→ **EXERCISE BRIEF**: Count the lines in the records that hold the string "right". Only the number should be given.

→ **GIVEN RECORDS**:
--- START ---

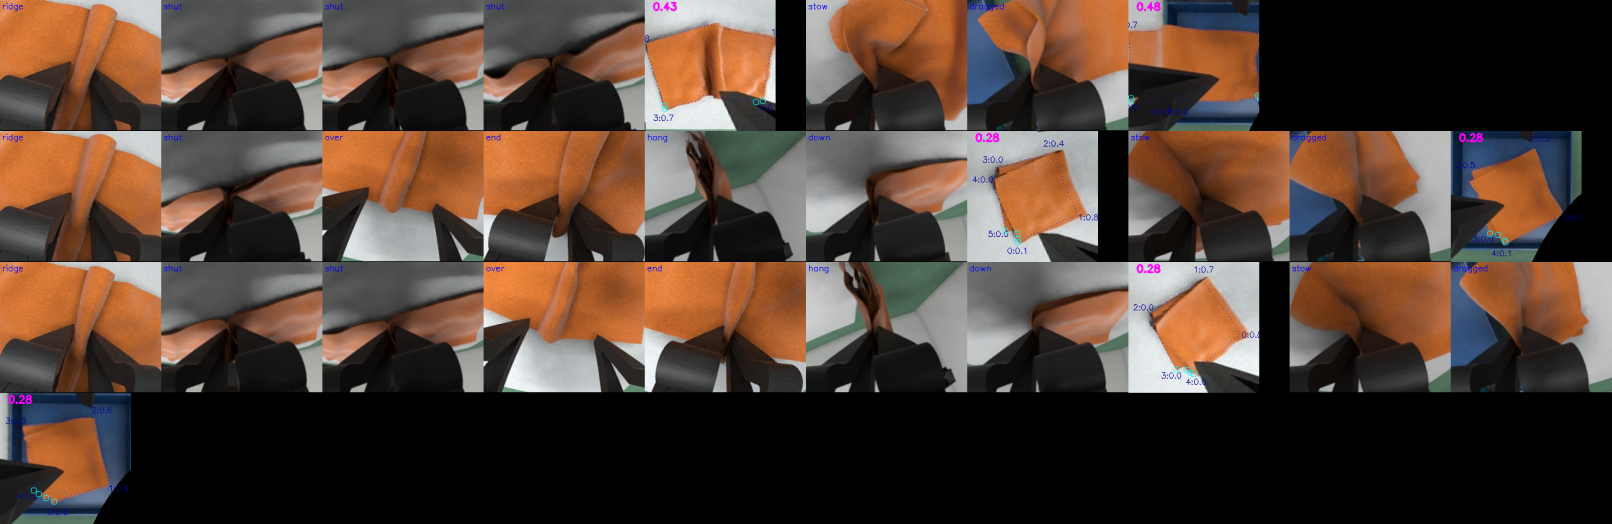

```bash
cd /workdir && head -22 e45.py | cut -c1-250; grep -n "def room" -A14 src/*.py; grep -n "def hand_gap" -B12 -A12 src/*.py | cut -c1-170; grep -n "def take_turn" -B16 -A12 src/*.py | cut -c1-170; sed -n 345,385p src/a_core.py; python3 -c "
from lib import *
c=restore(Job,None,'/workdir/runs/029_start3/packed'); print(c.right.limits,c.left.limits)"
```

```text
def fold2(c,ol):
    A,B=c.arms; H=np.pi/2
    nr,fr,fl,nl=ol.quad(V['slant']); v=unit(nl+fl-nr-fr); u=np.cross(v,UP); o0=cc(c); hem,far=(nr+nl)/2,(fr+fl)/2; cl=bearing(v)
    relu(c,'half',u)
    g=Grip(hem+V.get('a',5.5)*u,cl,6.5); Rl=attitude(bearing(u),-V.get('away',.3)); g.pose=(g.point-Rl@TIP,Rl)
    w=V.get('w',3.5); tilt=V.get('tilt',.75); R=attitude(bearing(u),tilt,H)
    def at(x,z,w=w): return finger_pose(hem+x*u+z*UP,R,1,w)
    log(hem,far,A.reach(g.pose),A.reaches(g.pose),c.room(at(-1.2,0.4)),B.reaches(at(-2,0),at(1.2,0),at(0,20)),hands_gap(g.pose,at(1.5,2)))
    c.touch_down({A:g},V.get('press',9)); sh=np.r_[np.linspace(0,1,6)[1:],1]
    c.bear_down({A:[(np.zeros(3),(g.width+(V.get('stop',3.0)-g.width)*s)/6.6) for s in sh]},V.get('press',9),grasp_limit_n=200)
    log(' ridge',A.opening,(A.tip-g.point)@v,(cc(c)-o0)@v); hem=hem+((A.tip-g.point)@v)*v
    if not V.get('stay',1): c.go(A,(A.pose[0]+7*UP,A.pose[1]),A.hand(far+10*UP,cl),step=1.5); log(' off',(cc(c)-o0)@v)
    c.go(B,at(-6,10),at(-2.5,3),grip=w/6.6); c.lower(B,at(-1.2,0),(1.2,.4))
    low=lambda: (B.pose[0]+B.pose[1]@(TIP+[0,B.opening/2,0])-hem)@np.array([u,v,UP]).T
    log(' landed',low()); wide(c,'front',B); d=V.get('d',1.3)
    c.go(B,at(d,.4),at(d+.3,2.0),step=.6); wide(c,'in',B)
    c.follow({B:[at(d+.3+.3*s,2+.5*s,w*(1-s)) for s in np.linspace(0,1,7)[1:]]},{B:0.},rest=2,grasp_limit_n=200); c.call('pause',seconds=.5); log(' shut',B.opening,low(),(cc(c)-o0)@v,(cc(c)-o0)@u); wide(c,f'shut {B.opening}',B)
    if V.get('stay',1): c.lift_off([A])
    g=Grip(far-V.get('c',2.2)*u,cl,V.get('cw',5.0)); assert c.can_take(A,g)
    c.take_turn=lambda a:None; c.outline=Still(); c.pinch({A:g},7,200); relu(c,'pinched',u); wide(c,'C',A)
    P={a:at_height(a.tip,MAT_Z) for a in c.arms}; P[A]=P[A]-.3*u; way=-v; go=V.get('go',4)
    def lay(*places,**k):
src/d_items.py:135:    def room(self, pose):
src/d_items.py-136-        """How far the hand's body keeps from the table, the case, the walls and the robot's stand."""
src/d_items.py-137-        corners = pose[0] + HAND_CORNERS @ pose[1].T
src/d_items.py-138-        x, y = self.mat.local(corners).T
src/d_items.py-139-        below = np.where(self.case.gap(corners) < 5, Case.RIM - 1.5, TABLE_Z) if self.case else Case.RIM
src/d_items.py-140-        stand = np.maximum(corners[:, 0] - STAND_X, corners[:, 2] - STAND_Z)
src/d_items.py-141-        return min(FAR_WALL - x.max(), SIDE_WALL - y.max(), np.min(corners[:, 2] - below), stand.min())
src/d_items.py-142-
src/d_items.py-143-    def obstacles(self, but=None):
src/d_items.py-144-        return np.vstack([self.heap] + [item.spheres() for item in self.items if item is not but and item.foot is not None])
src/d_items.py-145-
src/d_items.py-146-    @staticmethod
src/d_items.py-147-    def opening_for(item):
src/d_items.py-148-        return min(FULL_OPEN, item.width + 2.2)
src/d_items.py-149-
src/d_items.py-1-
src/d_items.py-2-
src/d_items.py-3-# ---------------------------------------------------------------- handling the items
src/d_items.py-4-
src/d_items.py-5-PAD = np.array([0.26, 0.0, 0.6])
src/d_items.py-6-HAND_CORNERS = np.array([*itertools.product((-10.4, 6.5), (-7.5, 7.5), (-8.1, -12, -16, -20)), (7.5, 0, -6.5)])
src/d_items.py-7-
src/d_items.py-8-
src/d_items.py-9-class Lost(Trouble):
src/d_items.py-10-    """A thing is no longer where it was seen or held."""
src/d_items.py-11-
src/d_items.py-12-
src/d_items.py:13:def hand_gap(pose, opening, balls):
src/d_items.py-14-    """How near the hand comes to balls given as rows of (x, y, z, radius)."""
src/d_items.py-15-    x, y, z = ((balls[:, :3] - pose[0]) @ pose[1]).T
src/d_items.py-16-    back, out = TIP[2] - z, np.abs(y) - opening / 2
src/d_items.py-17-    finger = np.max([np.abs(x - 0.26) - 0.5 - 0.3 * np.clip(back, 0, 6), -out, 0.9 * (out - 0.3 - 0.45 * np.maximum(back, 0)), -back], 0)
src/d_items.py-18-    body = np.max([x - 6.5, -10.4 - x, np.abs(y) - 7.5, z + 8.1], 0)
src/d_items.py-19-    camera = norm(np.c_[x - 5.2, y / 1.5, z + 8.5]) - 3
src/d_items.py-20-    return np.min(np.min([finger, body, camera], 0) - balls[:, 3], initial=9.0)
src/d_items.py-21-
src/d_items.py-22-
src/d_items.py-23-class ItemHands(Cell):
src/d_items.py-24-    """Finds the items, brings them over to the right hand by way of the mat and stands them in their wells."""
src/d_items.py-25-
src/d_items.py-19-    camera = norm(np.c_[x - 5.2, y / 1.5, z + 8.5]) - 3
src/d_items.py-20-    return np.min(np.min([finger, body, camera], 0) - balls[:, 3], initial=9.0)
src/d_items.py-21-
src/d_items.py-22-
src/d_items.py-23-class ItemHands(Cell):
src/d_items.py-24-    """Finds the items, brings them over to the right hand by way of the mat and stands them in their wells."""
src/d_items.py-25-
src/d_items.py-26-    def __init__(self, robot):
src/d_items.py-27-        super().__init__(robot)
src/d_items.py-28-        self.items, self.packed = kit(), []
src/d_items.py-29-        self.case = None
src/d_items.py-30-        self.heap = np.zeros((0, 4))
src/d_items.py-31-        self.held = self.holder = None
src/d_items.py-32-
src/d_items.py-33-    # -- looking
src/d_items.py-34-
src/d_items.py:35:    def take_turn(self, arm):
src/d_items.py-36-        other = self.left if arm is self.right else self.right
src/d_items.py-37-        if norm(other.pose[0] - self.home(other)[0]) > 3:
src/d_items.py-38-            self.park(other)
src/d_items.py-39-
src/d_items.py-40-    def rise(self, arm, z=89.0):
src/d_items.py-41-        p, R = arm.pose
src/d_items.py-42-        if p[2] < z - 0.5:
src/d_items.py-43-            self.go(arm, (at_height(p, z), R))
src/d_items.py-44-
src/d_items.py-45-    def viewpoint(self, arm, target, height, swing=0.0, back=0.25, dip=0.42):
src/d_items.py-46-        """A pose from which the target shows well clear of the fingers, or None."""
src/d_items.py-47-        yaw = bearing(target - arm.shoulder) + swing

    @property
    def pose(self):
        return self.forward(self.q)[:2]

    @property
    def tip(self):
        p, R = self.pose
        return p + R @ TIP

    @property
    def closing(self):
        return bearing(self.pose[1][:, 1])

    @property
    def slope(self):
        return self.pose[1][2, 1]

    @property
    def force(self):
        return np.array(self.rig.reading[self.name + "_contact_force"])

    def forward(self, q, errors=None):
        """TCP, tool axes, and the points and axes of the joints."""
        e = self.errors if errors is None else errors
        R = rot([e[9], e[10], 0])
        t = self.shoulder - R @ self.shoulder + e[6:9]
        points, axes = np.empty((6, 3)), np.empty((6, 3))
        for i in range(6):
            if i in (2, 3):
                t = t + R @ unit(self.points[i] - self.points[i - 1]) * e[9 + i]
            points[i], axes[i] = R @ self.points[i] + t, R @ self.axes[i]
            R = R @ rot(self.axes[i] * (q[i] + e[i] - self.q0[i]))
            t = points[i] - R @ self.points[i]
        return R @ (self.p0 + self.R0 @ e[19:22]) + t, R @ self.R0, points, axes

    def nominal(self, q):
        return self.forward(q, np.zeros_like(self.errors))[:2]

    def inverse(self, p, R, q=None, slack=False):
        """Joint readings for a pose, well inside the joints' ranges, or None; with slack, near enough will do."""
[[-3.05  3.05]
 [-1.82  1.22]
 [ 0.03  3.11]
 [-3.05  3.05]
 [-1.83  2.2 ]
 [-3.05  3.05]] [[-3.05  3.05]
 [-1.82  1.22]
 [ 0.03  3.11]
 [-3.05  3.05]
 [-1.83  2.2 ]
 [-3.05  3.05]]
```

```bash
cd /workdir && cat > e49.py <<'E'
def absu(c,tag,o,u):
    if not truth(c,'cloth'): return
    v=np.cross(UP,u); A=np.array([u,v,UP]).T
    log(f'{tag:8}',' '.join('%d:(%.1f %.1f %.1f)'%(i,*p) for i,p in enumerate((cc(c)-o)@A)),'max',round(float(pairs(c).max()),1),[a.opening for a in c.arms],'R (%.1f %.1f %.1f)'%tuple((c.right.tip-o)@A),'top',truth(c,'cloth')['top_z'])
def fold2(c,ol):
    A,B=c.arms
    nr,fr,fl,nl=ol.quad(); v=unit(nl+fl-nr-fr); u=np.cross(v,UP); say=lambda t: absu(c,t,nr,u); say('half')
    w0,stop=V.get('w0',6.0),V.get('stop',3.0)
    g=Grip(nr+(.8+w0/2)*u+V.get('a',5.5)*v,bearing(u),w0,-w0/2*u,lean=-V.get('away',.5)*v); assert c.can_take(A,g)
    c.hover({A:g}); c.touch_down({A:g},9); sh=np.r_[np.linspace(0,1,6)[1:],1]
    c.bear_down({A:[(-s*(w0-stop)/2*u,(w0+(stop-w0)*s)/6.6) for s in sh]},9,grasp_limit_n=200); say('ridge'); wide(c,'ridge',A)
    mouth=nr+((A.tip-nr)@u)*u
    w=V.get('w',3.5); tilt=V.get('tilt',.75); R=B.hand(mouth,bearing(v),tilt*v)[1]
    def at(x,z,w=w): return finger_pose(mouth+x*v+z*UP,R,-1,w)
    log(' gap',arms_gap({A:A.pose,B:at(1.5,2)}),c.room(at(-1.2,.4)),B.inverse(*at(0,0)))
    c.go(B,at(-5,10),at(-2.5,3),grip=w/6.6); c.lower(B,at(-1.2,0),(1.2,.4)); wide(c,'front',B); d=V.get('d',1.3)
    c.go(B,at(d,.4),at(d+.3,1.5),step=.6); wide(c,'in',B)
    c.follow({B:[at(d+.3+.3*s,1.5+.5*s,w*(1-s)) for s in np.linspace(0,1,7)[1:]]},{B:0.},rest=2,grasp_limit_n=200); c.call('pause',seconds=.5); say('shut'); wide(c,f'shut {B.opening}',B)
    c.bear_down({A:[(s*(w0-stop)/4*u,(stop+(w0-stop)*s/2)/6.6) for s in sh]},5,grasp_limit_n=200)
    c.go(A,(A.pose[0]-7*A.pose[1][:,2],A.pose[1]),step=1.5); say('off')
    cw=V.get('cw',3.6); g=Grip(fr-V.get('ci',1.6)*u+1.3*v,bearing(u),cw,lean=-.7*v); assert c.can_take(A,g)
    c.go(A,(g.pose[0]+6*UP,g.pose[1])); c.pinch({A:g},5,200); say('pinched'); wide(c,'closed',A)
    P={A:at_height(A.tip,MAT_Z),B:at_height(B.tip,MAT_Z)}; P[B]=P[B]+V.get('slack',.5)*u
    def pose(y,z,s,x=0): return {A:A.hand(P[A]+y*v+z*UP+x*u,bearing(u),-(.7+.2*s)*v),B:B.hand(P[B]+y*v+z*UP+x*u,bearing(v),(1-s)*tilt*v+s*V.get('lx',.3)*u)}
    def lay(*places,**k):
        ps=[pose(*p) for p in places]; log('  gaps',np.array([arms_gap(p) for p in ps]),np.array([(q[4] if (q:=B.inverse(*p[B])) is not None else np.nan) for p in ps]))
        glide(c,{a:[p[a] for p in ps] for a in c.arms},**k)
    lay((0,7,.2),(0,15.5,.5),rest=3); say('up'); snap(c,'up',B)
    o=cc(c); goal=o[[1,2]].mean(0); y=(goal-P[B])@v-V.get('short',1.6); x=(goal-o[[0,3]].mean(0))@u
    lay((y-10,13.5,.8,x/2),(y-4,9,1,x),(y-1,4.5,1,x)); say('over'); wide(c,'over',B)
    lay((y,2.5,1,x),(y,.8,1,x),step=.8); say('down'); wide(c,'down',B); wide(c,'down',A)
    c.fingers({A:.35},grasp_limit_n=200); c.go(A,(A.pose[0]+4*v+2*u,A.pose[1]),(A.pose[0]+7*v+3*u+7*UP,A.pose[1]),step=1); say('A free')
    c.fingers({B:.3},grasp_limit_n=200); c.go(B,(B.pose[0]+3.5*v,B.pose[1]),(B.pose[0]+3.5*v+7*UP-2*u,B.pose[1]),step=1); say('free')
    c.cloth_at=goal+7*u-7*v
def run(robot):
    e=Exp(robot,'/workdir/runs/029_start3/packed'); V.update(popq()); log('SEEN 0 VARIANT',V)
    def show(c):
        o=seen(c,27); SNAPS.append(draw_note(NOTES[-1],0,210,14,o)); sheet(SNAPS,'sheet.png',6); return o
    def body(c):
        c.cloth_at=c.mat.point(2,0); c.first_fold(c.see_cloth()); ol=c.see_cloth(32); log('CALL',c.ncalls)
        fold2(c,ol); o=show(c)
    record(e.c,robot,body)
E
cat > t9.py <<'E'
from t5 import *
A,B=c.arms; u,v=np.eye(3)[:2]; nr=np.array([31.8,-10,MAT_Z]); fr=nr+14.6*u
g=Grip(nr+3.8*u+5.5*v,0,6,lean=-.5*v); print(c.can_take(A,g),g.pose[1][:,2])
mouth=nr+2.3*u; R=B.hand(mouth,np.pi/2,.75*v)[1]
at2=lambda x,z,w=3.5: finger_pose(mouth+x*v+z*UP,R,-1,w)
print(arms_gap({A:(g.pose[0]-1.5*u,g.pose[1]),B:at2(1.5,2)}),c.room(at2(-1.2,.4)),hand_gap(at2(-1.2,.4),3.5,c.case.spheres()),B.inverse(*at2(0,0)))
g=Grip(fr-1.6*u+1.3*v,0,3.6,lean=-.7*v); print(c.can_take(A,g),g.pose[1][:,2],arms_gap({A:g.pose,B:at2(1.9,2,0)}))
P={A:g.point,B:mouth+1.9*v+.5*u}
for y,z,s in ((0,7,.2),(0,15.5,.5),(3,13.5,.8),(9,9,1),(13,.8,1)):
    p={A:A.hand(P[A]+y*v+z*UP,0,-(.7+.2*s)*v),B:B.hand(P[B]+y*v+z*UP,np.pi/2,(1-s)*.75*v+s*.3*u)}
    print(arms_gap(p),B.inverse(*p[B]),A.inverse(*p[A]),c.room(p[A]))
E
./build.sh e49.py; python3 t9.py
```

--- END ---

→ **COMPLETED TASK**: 5